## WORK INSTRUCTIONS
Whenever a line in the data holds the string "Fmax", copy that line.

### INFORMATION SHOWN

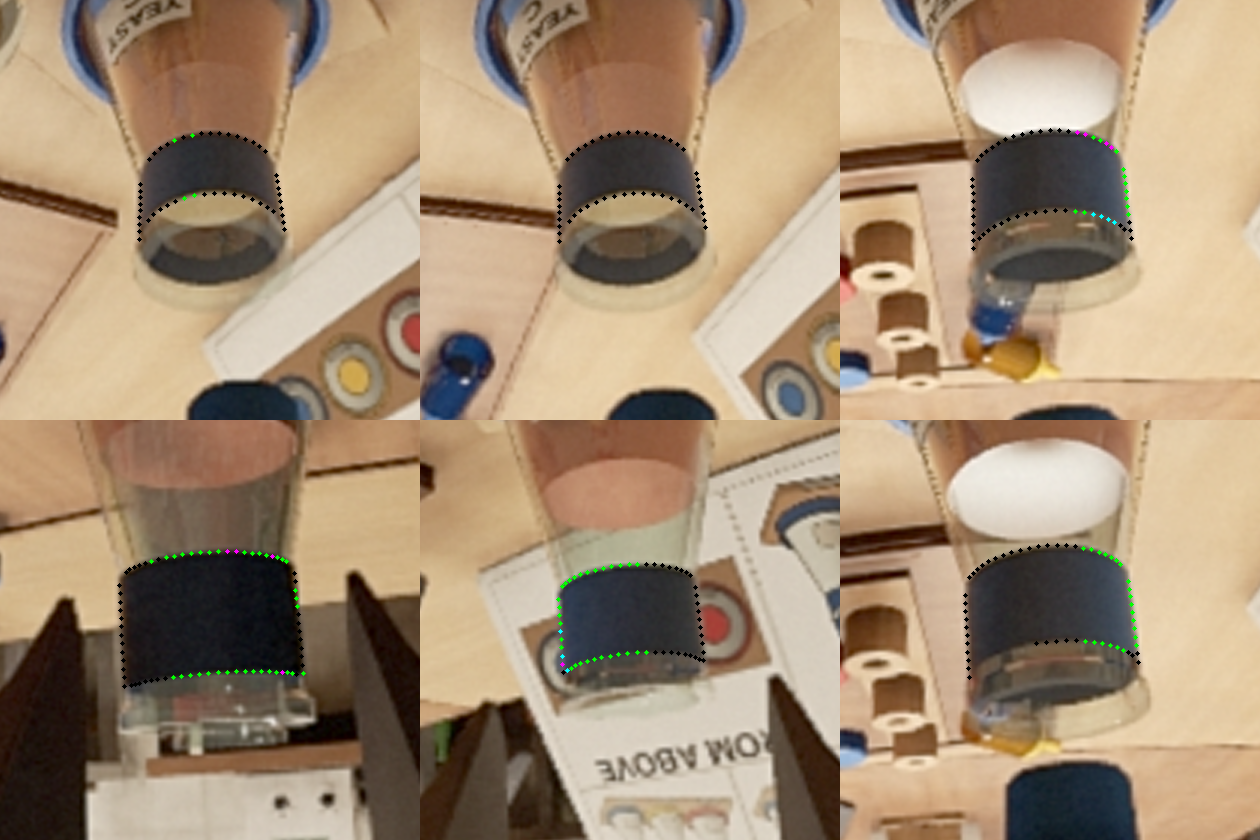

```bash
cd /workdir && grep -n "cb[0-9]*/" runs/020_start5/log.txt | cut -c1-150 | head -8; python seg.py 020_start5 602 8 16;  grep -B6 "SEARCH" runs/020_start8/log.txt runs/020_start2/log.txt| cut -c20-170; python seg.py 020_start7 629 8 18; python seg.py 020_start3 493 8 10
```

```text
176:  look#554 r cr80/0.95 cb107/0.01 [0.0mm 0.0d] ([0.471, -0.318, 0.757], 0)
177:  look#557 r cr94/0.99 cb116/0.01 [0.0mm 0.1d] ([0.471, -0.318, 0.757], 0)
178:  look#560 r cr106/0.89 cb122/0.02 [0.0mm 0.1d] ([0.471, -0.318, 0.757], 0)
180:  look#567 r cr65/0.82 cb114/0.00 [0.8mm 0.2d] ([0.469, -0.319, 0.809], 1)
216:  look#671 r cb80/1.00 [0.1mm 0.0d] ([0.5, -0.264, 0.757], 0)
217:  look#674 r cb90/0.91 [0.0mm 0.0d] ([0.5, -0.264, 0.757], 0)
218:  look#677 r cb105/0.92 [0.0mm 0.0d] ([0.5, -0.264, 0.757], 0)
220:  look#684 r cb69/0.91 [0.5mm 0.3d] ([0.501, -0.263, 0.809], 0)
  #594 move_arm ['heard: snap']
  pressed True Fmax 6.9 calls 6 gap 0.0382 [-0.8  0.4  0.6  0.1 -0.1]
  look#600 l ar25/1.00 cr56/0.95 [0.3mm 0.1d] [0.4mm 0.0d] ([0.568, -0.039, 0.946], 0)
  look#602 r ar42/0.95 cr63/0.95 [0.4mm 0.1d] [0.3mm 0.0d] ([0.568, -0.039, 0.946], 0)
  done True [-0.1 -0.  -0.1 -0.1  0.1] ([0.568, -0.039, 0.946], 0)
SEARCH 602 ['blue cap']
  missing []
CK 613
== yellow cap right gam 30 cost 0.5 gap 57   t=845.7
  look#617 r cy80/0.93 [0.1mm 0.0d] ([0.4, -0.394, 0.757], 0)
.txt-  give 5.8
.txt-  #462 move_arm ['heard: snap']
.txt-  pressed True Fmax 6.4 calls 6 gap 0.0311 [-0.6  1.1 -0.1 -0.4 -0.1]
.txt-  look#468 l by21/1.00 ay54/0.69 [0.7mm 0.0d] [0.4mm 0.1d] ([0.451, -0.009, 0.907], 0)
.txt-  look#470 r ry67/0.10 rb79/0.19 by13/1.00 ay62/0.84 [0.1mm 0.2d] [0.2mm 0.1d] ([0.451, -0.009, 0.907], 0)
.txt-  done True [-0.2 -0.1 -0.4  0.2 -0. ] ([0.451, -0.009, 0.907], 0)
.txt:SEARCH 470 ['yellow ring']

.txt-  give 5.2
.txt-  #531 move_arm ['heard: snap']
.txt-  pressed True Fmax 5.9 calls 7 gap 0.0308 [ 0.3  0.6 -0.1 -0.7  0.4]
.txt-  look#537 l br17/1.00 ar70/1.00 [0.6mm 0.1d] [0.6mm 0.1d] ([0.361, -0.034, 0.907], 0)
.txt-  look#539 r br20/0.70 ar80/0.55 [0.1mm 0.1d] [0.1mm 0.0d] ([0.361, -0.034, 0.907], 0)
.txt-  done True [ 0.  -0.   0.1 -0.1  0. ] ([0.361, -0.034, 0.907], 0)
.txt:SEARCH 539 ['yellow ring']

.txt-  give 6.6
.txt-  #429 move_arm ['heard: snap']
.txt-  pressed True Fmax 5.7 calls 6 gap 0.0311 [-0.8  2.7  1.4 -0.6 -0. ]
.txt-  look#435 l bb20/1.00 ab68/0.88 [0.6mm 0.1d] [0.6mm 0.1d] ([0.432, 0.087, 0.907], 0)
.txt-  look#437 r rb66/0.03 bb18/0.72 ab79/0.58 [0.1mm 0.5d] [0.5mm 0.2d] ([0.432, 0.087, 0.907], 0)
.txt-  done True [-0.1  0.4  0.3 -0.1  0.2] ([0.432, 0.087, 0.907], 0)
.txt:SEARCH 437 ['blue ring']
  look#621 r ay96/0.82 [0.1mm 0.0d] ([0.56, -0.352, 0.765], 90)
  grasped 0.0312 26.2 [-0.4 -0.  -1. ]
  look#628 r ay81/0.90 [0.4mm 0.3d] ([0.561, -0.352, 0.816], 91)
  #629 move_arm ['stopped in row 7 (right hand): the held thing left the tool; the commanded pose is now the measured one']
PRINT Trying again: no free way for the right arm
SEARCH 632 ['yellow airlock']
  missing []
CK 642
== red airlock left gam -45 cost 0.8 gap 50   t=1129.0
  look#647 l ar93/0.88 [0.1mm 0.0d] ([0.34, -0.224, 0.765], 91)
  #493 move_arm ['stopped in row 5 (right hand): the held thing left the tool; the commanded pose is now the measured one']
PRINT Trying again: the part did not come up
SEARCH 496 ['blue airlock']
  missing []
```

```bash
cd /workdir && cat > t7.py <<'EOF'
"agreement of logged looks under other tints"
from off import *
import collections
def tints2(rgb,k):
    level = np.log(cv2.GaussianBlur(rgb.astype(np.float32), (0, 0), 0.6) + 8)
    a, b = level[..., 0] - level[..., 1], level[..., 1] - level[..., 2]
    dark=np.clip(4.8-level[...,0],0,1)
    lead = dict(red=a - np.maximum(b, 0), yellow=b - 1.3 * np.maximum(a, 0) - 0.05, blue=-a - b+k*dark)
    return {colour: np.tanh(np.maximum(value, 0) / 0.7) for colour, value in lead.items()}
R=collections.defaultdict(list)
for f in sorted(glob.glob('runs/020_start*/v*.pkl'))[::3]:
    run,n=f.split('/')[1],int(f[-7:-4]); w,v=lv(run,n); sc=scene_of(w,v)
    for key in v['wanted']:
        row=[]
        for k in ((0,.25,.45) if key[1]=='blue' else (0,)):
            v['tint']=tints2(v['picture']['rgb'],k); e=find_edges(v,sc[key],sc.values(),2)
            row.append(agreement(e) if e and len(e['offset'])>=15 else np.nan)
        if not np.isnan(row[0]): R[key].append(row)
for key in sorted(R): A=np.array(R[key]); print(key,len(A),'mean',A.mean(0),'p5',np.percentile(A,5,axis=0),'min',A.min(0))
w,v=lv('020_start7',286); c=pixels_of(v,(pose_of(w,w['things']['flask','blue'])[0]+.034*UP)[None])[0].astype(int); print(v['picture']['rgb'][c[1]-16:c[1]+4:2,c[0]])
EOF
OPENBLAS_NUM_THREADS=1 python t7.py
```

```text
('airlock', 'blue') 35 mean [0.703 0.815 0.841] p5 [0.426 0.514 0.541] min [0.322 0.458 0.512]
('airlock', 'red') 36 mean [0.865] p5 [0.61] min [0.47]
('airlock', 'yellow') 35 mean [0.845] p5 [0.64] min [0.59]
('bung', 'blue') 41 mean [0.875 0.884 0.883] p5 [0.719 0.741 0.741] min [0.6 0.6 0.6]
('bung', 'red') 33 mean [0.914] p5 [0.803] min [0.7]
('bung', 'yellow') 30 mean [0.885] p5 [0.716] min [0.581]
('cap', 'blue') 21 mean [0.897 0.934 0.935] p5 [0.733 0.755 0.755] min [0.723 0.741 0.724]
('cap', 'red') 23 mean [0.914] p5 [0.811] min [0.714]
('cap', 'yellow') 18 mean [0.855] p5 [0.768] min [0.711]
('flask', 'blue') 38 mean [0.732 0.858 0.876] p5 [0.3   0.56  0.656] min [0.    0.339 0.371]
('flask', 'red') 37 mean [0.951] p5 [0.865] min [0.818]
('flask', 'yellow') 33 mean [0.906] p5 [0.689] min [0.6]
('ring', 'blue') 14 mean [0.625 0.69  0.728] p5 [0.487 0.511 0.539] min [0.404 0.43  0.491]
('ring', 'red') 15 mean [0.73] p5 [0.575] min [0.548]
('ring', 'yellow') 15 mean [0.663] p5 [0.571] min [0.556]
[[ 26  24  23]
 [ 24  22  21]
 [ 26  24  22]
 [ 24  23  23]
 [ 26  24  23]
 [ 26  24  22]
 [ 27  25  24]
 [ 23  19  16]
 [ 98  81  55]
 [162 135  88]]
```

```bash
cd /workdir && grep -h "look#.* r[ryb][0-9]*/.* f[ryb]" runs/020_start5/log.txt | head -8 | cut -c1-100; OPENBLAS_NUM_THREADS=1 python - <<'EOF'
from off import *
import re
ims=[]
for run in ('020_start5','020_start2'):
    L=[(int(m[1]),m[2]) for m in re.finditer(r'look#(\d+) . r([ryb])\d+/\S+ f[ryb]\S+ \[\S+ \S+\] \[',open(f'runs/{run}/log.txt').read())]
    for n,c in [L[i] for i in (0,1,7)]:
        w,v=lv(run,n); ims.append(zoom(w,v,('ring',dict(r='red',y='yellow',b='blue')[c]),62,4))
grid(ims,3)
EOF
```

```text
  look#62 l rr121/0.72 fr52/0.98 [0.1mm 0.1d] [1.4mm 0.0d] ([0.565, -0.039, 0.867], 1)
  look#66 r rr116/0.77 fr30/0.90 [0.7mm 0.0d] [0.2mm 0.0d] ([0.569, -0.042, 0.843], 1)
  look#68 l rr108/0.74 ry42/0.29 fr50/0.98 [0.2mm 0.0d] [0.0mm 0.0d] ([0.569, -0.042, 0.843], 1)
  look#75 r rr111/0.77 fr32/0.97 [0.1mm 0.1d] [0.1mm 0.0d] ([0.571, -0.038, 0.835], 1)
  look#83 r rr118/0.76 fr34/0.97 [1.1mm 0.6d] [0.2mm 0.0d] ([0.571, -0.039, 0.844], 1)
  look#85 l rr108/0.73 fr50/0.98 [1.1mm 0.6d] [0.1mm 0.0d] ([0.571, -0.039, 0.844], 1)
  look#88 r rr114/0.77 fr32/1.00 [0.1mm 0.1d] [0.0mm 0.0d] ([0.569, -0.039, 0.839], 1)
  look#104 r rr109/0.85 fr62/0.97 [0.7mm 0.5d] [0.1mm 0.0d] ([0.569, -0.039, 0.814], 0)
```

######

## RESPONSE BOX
  pressed True Fmax 6.9 calls 6 gap 0.0382 [-0.8  0.4  0.6  0.1 -0.1]
.txt-  pressed True Fmax 6.4 calls 6 gap 0.0311 [-0.6  1.1 -0.1 -0.4 -0.1]
.txt-  pressed True Fmax 5.9 calls 7 gap 0.0308 [ 0.3  0.6 -0.1 -0.7  0.4]
.txt-  pressed True Fmax 5.7 calls 6 gap 0.0311 [-0.8  2.7  1.4 -0.6 -0. ]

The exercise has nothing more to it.